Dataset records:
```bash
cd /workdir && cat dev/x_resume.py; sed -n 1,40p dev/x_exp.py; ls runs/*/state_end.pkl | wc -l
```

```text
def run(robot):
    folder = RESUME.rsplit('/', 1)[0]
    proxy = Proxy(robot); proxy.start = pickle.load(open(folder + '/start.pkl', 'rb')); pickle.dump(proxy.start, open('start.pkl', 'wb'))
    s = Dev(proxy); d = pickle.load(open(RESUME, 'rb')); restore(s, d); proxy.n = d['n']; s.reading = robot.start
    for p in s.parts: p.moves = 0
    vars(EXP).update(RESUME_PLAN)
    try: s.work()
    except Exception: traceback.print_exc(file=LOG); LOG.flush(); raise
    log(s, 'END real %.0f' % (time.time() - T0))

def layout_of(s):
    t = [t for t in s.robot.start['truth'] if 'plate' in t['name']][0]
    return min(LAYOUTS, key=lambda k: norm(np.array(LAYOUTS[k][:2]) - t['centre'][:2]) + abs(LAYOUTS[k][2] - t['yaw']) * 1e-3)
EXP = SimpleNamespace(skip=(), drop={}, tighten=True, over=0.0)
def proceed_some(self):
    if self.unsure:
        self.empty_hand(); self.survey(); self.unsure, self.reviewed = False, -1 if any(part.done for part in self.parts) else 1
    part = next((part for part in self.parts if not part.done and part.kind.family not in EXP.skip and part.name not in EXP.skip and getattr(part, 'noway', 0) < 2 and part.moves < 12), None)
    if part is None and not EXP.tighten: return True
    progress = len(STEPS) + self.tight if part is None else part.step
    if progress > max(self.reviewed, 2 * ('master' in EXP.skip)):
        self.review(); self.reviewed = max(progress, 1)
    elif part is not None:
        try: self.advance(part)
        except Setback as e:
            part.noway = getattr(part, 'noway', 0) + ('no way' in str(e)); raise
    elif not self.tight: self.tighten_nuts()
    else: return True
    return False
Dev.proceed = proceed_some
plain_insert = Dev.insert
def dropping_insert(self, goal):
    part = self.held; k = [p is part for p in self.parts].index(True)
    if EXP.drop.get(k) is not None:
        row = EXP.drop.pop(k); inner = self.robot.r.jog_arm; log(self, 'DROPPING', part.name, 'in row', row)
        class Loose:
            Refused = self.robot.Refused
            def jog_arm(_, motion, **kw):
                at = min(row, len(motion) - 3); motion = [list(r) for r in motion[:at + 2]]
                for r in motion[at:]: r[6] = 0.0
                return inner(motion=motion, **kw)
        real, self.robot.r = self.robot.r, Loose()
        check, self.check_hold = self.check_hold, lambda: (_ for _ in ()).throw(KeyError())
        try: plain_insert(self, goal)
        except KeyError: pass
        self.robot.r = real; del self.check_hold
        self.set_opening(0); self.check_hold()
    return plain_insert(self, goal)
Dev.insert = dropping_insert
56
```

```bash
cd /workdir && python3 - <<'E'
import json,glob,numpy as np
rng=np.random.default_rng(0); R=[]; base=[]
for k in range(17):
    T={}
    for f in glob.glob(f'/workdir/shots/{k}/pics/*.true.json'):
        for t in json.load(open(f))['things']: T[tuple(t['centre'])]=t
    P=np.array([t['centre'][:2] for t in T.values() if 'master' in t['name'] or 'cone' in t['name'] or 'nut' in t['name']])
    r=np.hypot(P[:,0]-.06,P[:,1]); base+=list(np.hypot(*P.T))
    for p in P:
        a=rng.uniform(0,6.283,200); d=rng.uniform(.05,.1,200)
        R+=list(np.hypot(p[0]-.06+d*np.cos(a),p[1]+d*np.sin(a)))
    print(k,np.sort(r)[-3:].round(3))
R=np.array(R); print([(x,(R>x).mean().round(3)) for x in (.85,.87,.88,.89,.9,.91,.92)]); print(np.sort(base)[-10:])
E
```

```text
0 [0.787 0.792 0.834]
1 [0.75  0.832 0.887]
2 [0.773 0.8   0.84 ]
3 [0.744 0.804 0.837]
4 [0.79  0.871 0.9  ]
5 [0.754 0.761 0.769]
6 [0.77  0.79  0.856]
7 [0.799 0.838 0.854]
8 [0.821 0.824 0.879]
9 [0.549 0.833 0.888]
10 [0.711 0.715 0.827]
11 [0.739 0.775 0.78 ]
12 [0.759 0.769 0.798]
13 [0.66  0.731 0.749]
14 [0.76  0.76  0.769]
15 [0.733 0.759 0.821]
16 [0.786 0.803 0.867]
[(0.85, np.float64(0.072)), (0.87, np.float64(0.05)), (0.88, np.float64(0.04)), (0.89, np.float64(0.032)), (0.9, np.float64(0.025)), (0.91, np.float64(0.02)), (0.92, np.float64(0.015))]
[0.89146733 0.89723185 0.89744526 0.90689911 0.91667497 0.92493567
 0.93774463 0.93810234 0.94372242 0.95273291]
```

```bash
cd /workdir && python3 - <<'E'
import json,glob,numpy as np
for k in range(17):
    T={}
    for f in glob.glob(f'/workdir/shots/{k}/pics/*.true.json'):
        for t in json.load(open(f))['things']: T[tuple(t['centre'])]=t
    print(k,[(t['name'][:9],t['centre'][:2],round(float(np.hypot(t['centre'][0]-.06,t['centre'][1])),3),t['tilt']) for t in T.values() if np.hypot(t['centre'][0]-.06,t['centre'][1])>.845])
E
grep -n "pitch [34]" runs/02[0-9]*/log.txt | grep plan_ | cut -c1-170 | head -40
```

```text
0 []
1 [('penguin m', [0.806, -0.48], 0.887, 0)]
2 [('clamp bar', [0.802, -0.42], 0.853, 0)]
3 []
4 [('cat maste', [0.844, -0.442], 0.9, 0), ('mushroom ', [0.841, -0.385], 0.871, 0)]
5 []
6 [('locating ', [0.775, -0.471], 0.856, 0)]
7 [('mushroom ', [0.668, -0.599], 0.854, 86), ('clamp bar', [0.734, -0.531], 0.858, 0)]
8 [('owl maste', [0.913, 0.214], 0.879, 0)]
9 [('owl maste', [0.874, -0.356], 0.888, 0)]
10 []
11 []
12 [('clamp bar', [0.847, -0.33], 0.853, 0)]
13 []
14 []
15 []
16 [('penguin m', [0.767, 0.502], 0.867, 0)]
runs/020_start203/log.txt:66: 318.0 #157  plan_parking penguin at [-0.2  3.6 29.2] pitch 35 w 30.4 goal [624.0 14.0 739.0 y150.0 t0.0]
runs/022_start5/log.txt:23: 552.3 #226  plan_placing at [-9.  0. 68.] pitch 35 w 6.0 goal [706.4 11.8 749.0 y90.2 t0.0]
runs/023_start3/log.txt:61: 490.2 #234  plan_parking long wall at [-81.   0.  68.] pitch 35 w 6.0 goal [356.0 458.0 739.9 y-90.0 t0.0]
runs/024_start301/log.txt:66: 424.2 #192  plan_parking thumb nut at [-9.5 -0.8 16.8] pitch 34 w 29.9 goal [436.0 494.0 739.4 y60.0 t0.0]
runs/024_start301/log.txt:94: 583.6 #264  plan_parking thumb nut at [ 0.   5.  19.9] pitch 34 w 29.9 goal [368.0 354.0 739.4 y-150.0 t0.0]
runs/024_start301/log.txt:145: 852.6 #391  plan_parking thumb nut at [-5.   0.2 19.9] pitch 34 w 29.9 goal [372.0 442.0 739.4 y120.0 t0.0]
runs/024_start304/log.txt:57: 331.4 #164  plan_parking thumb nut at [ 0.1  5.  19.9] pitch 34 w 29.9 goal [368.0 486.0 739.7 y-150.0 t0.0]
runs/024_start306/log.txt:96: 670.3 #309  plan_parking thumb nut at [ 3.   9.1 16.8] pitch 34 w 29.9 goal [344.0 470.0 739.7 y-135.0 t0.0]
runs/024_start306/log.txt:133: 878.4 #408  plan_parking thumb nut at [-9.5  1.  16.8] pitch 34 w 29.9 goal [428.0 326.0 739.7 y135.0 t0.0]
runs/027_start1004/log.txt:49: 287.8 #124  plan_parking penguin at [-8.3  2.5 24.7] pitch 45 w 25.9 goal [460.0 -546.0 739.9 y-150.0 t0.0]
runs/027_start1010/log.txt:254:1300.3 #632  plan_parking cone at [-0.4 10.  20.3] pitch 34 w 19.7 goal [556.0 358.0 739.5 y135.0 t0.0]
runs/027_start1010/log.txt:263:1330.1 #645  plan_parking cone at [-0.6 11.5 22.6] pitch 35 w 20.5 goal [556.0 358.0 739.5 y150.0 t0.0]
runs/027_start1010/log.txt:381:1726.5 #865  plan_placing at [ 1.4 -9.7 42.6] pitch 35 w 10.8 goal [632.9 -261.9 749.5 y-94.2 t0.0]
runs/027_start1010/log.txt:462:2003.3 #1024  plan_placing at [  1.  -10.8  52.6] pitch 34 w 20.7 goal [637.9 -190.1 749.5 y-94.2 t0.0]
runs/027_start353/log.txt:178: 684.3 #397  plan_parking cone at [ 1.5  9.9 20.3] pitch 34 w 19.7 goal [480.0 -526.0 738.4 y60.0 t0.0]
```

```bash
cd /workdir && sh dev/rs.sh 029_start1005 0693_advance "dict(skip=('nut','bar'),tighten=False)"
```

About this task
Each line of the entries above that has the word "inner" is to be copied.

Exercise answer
        row = EXP.drop.pop(k); inner = self.robot.r.jog_arm; log(self, 'DROPPING', part.name, 'in row', row)
                return inner(motion=motion, **kw)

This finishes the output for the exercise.